The development of many tight gas sand fields that are productive today began in the 1970s. These include fields in East Texas (Dew-Mimms Creek), the Piceance Basin of northwestern Colorado (Rulison, Mamm Creek), the Green River Basin of Wyoming (Jonah, Pinedale, Wamsutter), and the Denver-Julesberg Basin of Colorado (Wattenberg). Early development consisted of widely-spaced wells producing at low rates. Drilling accelerated in the 1980s due, in part, to tax credits that encouraged the development of low permeability (less than 0.1 millidarcy) reservoirs. By the 1990s, advances in 3-D seismic, horizontal drilling, and hydraulic fracture stimulation allowed wells to be placed and completed more effectively, increasing their rates and reserves. In the 2000s, rising gas prices coupled with large investments by growing companies drove-up rig counts and resulted in tens of thousands of wells being drilled.
Tight sands produce about 6 trillion cubic feet (TCF) of gas per year in the United States which is 25% of the total gas produced. As of January, 2009, the U. S. Energy Information Administration (EIA) estimates that 310 TCF of technically recoverable tight gas exists within the U.S, representing over 17% of the total recoverable gas. Worldwide, more than 7,400 TCF of natural gas is estimated to be contained within tight sands (Rogner, 2006) with some estimates as large as 30,000 TCF.
Developing this gas will be a huge challenge to geoscientists faced with understanding the depositional setting, stratigraphy, structure, geochemistry, geomechanics, seismic character, and petrophysical properties controlling production.
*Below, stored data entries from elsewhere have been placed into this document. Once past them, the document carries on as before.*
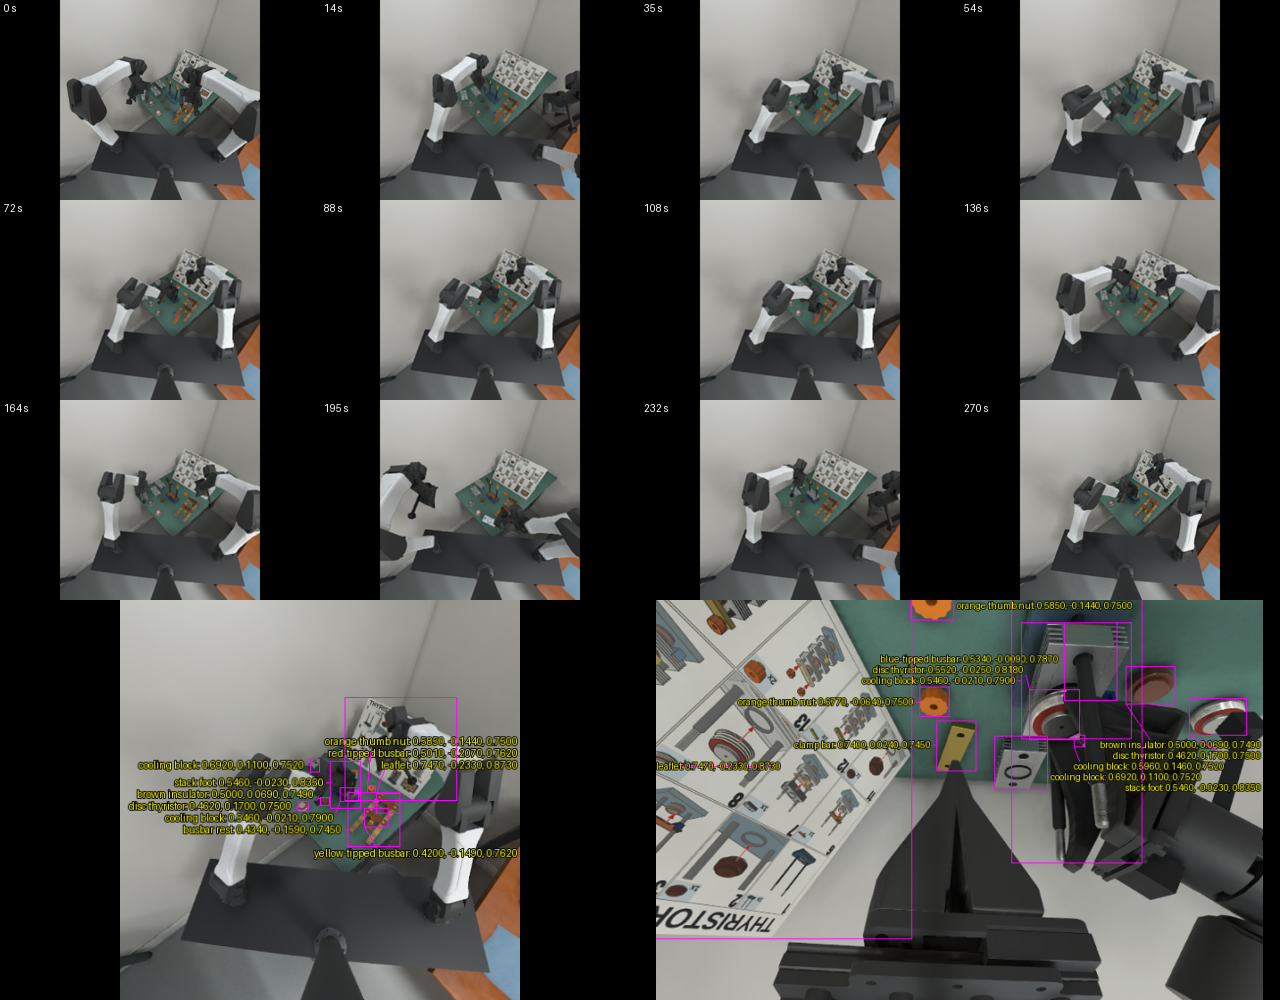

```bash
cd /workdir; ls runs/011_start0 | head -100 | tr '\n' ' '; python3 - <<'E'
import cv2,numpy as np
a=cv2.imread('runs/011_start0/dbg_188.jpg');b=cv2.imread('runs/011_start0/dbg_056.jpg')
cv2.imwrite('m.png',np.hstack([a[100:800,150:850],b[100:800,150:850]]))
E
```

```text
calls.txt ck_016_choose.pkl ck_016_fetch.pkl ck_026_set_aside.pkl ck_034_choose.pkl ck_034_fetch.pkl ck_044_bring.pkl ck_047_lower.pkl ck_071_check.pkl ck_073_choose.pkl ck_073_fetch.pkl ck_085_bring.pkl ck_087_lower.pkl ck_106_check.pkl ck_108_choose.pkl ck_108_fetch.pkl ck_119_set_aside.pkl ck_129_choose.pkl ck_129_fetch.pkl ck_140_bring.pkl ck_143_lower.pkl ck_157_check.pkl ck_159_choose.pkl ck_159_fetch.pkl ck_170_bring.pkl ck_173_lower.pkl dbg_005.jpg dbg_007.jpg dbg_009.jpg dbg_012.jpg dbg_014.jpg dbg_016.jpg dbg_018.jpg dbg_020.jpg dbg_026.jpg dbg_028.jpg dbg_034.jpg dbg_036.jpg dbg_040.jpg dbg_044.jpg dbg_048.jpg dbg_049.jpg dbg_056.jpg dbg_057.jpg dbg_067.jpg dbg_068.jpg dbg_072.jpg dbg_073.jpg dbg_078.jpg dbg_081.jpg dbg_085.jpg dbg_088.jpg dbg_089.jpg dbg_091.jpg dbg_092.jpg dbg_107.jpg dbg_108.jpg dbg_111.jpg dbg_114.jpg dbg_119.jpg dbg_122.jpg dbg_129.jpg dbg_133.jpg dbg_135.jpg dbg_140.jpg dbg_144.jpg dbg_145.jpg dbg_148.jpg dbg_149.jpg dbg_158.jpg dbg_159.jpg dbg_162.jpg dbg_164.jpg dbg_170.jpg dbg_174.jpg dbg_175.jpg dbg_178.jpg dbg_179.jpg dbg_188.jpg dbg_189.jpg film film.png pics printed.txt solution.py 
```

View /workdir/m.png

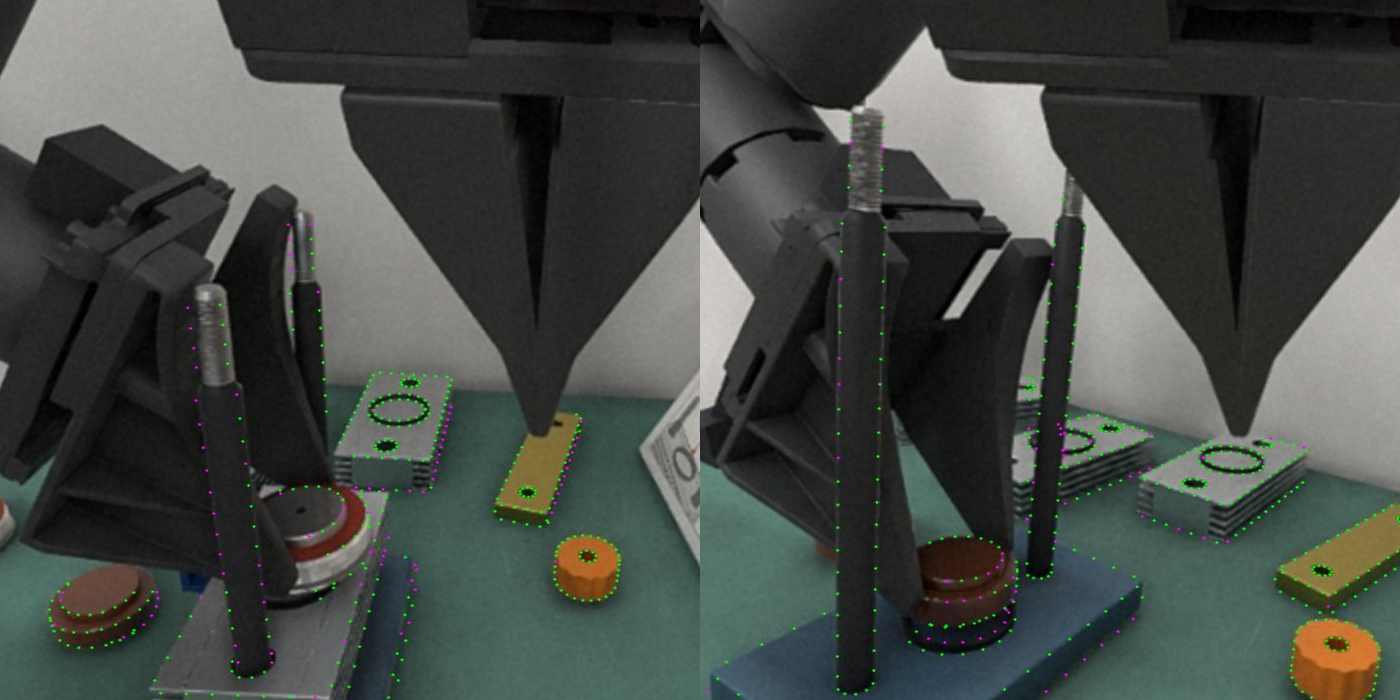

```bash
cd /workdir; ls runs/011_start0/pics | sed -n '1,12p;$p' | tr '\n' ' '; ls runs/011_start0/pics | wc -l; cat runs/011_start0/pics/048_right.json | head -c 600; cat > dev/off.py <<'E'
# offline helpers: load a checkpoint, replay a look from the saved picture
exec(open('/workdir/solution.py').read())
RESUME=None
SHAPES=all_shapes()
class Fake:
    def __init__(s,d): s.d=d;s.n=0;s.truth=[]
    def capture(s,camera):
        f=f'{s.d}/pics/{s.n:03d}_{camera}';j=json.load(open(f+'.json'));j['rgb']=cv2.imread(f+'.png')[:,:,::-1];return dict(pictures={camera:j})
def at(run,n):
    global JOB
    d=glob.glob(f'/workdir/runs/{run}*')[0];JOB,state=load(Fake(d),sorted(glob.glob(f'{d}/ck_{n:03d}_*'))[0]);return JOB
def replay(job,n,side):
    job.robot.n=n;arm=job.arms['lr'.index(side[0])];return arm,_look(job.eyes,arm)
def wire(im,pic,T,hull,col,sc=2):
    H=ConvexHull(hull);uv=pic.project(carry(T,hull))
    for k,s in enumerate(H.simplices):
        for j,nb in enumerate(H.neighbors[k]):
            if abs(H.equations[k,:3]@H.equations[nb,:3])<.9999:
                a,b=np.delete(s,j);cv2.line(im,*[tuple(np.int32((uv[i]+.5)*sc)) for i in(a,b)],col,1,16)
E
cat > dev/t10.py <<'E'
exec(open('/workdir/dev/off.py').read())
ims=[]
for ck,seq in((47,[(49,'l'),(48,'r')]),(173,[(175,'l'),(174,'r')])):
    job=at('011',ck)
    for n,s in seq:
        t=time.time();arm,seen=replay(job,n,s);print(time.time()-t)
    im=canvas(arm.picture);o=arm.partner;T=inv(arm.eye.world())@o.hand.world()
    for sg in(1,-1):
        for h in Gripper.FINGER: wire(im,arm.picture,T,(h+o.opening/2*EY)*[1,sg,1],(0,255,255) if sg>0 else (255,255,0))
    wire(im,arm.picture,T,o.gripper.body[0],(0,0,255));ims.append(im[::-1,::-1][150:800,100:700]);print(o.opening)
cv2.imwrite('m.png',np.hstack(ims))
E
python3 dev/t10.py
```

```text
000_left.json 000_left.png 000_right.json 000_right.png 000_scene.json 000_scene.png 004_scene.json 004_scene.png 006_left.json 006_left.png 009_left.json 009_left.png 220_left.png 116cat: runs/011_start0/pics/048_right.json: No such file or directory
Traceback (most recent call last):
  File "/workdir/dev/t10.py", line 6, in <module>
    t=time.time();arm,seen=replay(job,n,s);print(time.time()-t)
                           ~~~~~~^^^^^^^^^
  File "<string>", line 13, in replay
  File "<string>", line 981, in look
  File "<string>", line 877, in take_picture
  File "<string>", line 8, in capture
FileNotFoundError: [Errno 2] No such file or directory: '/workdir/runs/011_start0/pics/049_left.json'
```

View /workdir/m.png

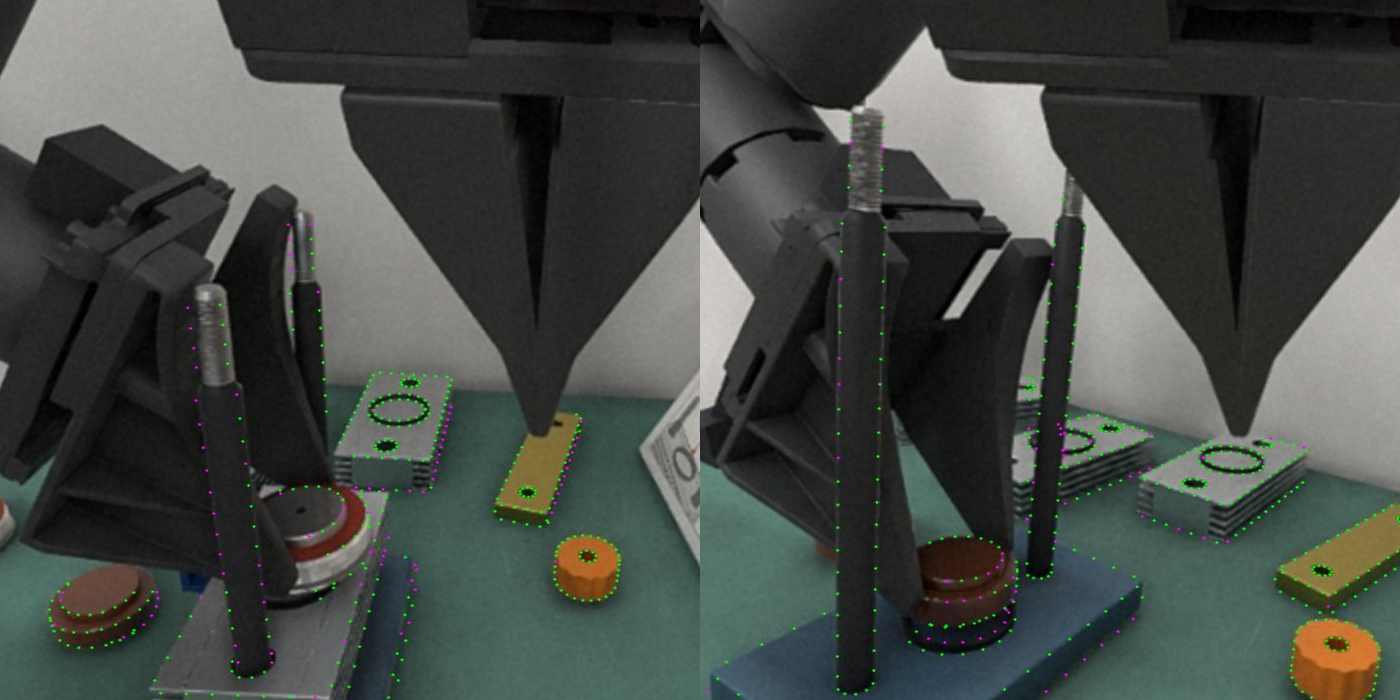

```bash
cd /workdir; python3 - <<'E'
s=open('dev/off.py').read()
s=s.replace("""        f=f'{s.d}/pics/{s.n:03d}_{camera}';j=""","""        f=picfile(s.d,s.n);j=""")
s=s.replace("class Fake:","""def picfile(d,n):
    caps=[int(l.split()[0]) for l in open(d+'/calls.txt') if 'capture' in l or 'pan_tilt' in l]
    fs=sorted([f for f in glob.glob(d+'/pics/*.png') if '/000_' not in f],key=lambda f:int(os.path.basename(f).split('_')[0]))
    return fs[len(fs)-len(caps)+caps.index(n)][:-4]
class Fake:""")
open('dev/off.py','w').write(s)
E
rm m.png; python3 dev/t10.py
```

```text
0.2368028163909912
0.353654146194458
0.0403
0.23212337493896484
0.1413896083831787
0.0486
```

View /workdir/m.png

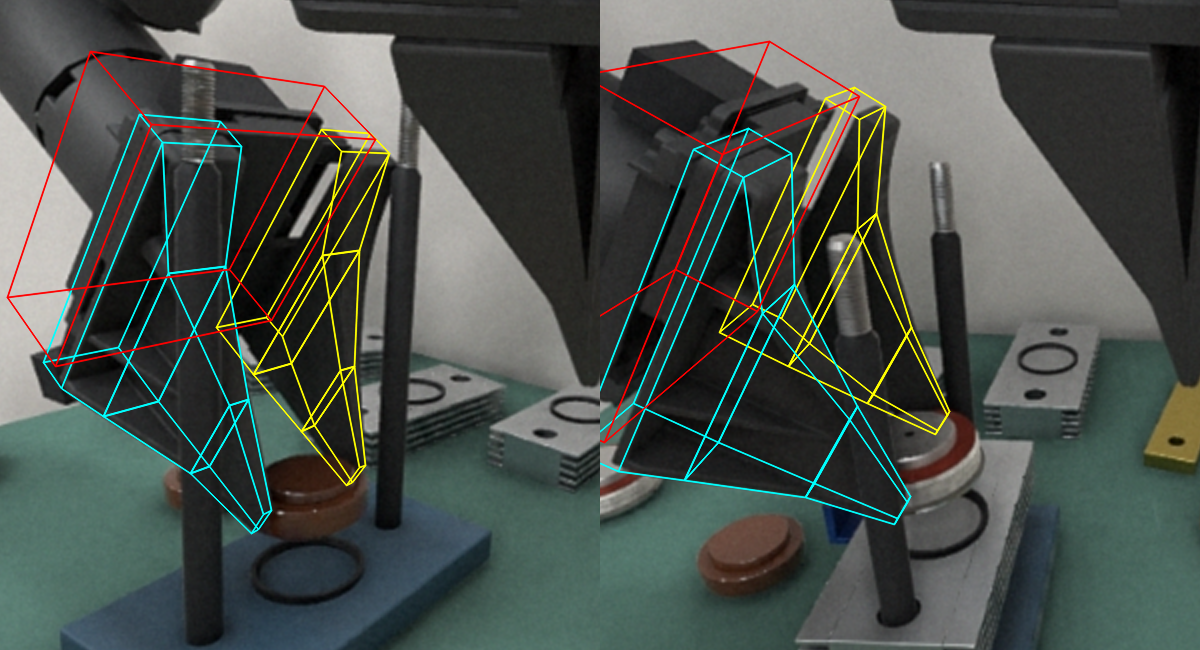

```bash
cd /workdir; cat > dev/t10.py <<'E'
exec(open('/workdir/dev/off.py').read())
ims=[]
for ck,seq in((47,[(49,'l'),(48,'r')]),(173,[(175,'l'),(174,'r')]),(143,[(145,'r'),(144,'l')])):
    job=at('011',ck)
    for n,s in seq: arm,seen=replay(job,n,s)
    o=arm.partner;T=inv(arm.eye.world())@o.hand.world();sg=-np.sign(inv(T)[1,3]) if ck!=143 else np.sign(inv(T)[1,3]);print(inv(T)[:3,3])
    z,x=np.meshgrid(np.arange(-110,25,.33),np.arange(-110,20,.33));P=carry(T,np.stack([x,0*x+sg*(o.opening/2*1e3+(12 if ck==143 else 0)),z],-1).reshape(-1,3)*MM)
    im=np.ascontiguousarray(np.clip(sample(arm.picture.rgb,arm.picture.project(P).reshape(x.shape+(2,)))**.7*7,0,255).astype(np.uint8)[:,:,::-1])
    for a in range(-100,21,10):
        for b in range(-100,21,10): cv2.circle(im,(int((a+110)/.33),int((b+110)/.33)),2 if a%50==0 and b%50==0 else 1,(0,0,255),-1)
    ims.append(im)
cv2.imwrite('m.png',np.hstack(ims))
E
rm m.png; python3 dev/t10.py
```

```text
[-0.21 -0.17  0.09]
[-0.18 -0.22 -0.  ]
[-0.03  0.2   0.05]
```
Some of the greatest challenges include (1) understanding how and where these rocks are charged with gas, (2) what controls the location of highly-productive “sweetspots”, and (3) what factors, such as sandbody size and heterogeneity, account for the large variations in well drainage areas.
For a complete version of the above, see the Committee’s Annual Report (May 2013) on the EMD Members Only page (log-in required).
If you would like to learn more about tight gas sands or to receive information on tight gas sands, or on activities of the EMD Tight Gas Sands Committee, join the EMD http://emd.aapg.org/emdApplication.pdf . If you are already an EMD Member, see “Members Only Page” http://emd.aapg.org/members_only/tightgas/index.cfm for updates on tight gas sands, for links to technical information on tight gas sands, and for related environmental information that may impact tight gas sands.
For further information on this committee’s activities, go to the Members’ Only Web page or contact:
Dean Rokosh, Chair
- Holditch, S. A, 2006, SPE paper 103356, Tight Gas Sands, Journal of Petroleum Technology.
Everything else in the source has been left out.